El viento salado me abofeteó en la cara y una súbita sensación de vértigo me golpeó en el estómago, luego vi un manto azul con pliegues que resplandecían por el sol. Y yo caía y caía.

Tuve la lejana idea de que agitaba mis brazos y no fui consciente de haber lanzado un grito agudo. Por mi mente atravesó un veloz pensamiento.

Voy a estrellarme, oh, rayos.

Luego supe que estaba rebotando, con un desagradable vacío en mis entrañas y, finalmente, todo volvió a tener estabilidad. Estaba encogida con mis brazos cubriéndome la cabeza, aovillada como un pichón asustado.

—Está bien, no te va a pasar nada malo —escuché la voz de Ovack cerca de mi oído y sólo entonces, reparé en que sus manos estaban posadas sobre mis hombros, en un gesto confortante. Pero sus palabras estaban tenuemente inyectadas por un extraño temblor. Luego de unos segundos, me percaté de que él estaba conteniendo la risa.

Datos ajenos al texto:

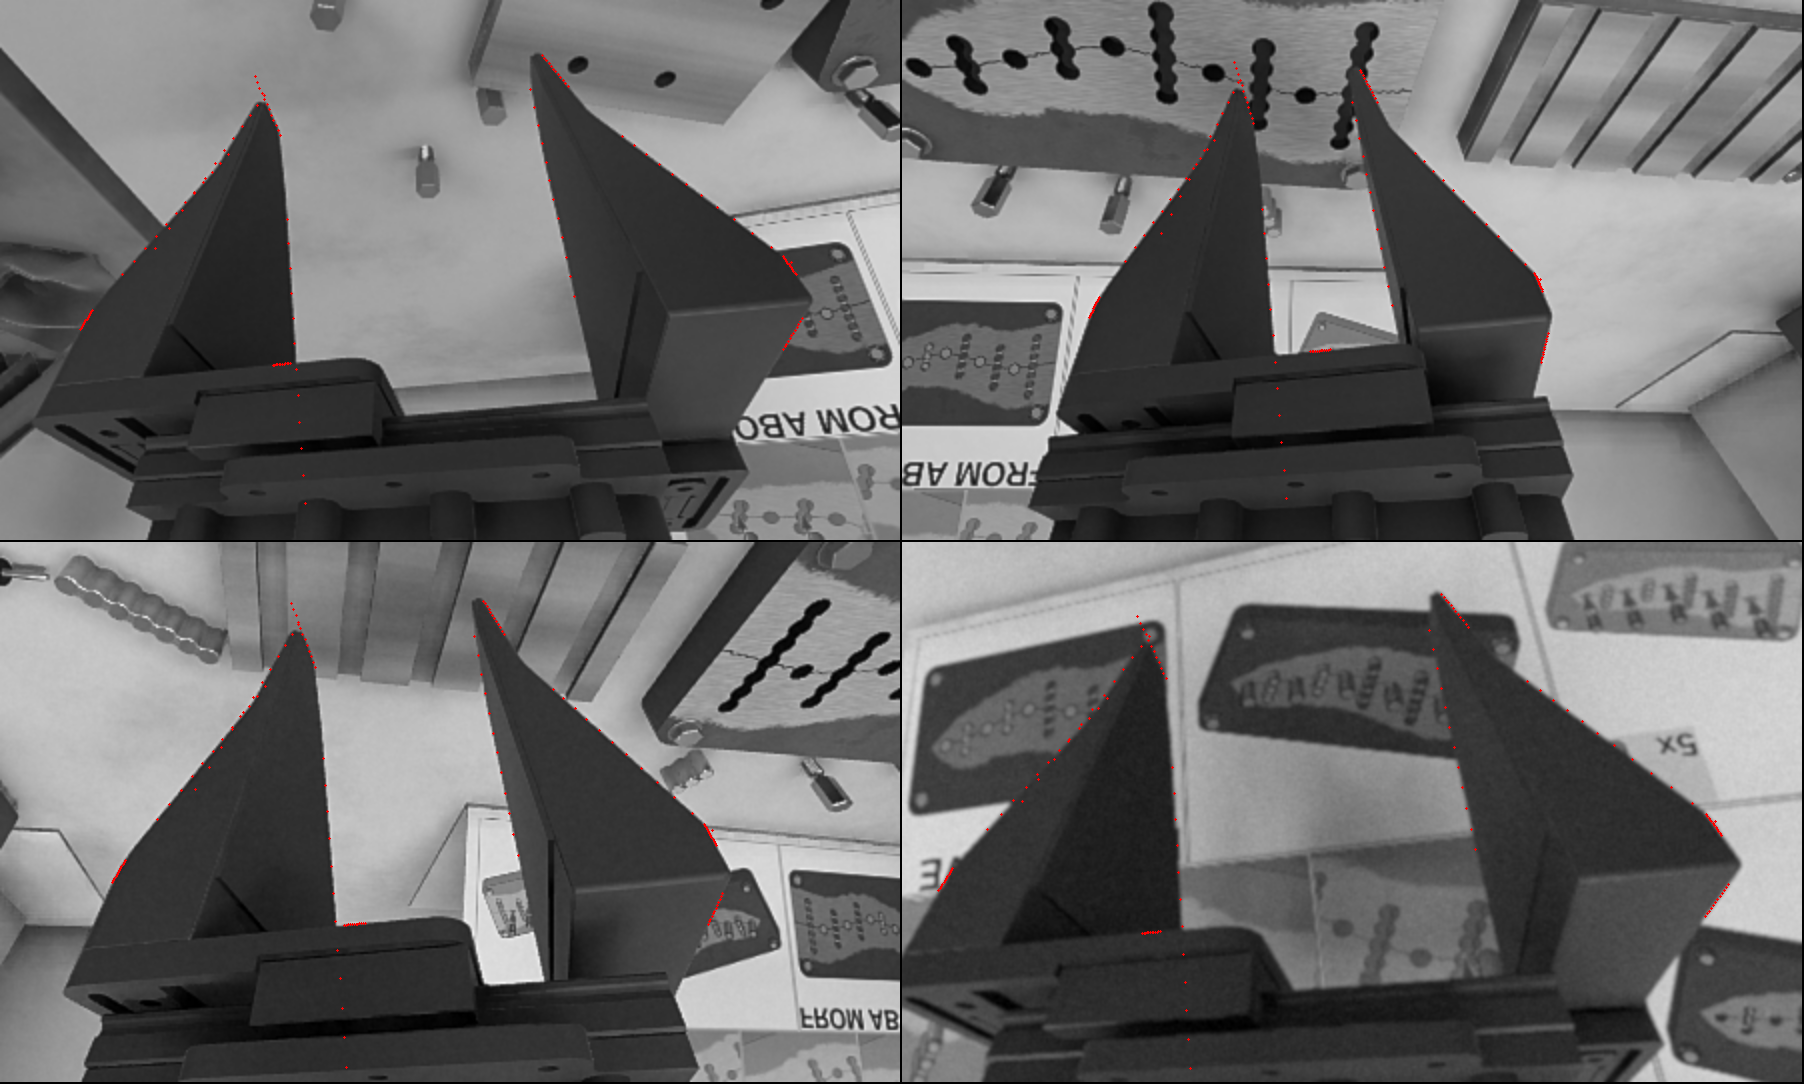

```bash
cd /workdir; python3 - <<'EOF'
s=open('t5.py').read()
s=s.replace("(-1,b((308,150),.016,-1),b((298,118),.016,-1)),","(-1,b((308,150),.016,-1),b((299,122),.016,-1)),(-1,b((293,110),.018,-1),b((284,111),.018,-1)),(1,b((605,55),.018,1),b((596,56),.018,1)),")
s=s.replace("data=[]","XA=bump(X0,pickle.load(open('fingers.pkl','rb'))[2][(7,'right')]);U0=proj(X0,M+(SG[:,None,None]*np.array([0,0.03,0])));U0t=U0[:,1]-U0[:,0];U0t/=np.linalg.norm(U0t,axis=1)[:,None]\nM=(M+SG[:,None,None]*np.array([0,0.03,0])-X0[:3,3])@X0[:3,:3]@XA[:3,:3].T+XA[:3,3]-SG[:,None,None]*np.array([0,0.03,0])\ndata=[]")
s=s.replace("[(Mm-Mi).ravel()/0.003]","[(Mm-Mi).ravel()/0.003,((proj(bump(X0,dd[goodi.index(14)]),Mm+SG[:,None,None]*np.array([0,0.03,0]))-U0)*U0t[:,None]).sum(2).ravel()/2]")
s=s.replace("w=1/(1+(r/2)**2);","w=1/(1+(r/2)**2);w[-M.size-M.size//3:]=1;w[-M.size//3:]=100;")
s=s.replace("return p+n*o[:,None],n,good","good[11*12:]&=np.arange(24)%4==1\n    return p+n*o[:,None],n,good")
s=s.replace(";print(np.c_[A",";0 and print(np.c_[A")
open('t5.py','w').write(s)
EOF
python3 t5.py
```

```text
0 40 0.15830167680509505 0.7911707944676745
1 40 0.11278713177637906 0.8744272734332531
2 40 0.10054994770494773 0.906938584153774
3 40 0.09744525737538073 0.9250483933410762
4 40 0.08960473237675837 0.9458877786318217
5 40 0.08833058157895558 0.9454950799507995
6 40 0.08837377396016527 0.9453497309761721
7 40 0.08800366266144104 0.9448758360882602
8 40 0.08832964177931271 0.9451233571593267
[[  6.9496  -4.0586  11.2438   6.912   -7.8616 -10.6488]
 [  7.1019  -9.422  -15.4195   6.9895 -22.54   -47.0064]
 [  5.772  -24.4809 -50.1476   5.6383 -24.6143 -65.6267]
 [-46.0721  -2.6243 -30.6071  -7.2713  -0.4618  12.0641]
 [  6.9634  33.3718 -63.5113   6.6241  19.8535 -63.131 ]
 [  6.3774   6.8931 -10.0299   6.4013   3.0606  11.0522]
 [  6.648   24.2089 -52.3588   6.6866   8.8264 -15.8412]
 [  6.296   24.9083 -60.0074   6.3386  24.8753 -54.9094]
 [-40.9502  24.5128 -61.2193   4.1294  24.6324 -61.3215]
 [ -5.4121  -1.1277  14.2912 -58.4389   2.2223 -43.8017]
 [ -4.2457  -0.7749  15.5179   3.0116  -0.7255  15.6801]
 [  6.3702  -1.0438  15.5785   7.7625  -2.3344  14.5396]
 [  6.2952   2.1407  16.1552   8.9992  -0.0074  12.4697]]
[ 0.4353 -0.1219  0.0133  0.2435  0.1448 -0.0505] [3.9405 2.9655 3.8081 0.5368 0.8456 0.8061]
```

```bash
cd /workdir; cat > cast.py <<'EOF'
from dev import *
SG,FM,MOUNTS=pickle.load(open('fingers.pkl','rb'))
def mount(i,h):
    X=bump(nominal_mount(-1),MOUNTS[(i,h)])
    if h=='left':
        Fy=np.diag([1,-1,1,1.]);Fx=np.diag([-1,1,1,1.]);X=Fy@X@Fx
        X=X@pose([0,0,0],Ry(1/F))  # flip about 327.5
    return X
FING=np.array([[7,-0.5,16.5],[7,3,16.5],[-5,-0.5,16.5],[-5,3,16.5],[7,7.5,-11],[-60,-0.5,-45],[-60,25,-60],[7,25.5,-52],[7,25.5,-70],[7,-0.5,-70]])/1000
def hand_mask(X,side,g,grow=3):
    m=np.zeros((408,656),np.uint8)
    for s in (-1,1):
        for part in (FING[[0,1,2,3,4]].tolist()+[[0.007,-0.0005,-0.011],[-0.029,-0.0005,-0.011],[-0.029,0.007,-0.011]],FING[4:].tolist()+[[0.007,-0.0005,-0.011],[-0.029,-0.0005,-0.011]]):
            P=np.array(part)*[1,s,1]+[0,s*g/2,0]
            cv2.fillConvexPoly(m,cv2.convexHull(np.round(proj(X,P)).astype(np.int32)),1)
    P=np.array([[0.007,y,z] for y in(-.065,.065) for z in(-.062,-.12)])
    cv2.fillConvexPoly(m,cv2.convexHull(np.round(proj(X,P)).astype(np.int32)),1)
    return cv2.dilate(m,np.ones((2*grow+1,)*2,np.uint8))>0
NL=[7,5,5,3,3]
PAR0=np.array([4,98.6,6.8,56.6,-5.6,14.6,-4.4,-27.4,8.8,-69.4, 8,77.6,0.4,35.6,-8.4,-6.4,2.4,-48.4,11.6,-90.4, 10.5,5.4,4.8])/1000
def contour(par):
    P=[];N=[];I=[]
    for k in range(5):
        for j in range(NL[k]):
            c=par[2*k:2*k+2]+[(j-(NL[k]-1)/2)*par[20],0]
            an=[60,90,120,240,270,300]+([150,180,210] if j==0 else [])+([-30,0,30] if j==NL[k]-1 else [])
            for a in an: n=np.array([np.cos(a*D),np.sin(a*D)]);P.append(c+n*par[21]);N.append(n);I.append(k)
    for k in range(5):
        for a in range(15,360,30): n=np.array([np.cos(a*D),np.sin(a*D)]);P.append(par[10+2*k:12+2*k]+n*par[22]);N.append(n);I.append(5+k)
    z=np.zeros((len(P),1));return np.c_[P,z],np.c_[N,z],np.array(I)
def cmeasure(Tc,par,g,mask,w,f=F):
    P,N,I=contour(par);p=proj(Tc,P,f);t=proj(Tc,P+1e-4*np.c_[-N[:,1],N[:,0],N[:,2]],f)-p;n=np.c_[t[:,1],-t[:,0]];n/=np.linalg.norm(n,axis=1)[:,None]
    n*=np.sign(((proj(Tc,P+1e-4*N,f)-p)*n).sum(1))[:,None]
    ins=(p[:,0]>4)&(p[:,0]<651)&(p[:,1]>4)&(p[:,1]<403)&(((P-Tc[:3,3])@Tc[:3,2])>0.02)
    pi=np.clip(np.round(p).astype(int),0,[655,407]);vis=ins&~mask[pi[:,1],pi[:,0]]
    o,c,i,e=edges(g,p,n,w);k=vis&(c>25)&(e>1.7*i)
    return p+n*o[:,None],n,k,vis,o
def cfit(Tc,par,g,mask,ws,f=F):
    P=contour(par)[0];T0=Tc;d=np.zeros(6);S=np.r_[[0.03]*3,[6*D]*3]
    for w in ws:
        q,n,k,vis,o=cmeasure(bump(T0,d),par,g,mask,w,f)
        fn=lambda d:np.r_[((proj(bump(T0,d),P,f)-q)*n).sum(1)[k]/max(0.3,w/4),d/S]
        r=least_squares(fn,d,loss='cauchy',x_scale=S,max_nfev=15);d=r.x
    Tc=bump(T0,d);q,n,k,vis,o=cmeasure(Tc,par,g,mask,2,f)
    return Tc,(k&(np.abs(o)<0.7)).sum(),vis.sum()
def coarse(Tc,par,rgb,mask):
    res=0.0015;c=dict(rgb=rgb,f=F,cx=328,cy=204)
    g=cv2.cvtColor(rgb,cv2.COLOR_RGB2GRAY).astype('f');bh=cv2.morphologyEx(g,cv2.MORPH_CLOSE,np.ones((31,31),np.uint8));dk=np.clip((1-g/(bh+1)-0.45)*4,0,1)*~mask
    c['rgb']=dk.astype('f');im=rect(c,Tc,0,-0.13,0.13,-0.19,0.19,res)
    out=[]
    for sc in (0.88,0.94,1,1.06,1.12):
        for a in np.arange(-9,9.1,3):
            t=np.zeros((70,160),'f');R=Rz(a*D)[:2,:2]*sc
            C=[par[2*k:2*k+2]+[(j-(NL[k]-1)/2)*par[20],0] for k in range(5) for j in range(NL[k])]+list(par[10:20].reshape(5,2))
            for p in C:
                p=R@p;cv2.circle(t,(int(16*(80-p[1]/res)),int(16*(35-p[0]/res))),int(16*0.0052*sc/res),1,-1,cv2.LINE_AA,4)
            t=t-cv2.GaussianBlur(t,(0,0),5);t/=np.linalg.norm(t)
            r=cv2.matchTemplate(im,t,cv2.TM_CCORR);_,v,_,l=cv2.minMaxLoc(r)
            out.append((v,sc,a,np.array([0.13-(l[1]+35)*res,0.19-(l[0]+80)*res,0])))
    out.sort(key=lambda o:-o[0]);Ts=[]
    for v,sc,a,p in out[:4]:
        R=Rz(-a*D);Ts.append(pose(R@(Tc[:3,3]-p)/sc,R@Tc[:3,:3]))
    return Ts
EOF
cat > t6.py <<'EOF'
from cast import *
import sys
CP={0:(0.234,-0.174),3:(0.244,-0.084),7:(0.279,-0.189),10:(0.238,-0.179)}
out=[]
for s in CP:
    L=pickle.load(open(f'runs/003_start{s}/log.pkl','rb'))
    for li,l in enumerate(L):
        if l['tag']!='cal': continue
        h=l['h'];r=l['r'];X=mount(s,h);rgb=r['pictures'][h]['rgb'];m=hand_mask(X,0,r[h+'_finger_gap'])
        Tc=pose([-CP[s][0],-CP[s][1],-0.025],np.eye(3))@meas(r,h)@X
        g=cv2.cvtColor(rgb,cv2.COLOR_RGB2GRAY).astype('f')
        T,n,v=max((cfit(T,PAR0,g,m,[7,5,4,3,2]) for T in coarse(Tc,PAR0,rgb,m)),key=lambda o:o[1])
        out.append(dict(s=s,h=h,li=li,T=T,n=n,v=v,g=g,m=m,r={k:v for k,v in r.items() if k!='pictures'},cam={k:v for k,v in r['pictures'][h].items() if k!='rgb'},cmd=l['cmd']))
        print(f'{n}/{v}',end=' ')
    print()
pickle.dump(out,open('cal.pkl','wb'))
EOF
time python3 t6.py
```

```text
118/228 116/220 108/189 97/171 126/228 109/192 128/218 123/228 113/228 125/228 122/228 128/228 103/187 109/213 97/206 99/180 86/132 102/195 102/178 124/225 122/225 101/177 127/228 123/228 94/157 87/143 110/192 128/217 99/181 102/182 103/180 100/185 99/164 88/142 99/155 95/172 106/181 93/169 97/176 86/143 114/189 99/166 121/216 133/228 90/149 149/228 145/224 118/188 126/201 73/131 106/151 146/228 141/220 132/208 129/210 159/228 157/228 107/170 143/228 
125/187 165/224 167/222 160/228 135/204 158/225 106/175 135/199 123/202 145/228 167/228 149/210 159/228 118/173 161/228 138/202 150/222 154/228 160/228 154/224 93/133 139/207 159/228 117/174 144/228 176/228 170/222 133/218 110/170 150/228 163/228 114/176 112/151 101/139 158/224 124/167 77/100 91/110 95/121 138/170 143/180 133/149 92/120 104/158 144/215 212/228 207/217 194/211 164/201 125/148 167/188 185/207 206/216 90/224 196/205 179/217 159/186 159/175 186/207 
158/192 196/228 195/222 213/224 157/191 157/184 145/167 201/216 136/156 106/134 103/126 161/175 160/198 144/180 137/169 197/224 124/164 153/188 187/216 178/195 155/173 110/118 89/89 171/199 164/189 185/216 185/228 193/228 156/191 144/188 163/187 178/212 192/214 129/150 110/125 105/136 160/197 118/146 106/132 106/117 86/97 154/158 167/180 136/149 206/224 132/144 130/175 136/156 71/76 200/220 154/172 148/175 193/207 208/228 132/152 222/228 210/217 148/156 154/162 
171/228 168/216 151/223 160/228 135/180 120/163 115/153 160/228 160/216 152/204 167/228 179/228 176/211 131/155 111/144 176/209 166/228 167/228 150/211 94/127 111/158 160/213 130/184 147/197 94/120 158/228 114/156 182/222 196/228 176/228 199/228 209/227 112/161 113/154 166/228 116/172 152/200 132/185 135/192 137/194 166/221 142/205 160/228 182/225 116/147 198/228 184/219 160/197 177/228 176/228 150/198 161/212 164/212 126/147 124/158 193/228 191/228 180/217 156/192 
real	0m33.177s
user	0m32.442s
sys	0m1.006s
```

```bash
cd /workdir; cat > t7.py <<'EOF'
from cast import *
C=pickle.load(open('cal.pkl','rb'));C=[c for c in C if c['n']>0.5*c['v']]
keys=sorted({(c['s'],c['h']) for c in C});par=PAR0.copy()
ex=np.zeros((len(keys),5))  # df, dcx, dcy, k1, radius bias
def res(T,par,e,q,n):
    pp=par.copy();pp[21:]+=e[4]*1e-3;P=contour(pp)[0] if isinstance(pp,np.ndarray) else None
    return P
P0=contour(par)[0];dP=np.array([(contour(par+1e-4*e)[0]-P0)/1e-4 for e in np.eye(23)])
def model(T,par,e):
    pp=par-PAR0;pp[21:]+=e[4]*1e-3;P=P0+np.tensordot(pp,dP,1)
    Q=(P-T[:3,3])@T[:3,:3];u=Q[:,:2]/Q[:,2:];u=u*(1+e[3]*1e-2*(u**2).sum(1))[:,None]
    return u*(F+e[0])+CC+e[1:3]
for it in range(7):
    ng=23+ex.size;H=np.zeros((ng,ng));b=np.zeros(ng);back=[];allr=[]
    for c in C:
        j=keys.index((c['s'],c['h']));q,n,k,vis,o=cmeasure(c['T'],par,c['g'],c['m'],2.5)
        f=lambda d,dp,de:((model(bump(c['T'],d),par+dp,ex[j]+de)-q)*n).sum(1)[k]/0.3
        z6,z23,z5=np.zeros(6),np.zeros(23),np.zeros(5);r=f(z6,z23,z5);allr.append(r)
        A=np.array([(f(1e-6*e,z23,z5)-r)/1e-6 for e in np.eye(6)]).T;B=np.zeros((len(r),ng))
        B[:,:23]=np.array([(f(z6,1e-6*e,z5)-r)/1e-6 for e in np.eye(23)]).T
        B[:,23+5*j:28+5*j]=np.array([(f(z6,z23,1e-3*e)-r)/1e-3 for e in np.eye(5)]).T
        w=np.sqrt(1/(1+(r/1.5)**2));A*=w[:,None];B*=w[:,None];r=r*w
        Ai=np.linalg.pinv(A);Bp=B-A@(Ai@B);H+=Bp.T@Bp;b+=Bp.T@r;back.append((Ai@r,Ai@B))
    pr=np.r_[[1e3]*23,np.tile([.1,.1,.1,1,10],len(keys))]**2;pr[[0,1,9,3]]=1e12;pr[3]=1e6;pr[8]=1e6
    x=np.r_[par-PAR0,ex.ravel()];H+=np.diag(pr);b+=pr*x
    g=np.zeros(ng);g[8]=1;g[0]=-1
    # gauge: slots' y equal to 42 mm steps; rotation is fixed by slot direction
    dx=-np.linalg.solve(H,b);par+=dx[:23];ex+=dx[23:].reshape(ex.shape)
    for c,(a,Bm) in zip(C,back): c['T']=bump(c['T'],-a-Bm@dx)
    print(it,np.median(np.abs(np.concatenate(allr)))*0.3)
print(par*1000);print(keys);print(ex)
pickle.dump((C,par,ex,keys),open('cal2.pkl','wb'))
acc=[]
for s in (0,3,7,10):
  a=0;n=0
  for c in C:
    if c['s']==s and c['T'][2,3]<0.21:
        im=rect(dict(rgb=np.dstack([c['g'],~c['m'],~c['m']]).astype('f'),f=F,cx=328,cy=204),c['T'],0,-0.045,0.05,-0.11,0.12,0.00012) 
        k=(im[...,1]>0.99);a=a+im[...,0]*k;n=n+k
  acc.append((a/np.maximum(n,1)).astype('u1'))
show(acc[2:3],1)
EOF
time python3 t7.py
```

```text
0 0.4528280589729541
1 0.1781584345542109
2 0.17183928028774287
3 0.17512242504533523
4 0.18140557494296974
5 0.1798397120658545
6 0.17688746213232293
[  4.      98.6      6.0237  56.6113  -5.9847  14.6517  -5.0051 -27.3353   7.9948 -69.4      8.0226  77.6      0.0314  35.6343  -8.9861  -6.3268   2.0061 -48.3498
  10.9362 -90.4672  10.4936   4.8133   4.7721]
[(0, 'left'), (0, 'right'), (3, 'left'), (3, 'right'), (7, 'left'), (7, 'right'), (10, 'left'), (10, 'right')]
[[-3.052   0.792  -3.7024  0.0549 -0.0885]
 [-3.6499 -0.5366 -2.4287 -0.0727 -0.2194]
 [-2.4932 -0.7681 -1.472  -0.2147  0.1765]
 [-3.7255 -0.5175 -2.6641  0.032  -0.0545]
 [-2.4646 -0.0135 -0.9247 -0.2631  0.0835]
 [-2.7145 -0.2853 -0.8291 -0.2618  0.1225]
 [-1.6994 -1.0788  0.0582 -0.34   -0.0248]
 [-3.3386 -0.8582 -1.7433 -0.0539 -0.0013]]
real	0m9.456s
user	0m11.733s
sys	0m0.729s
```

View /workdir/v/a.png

Sin pensarlo, lo empujé con todas mis fuerzas e intenté asestarle una patada, pero él dio un salto rápido hacia atrás.

—¡¿Estás demente?! ¡¿Qué rayos te pasa?! —vociferé, enrojecida de la ira— ¡Casi me matas!

La ventisca marina azotó mis cortos cabellos. Mi cara ardía, entre la cólera y el susto, y con justa razón. Me había lanzado en caída libre desde una altura que sospechaba eran más de cuarenta metros, directo hacia el océano.

—Claro que no —emitió y seguidamente, soltó una inevitable carcajada, que se apresuró a acallar para retomar su usual semblante. Resultaba extraño ver aquel lapsus en él. Es decir, sin estar bajo la influencia de ninguna sustancia. —Lo siento, es una suerte de costumbre, un ritual —explicó, procurando recuperar su seriedad—. No estabas en verdadero peligro, yo estaba observando.

—¡Pues es un jodido ritual para imbéciles! —repliqué, aún molesta—. ¿A qué psicópata se le ocurrió hacer eso?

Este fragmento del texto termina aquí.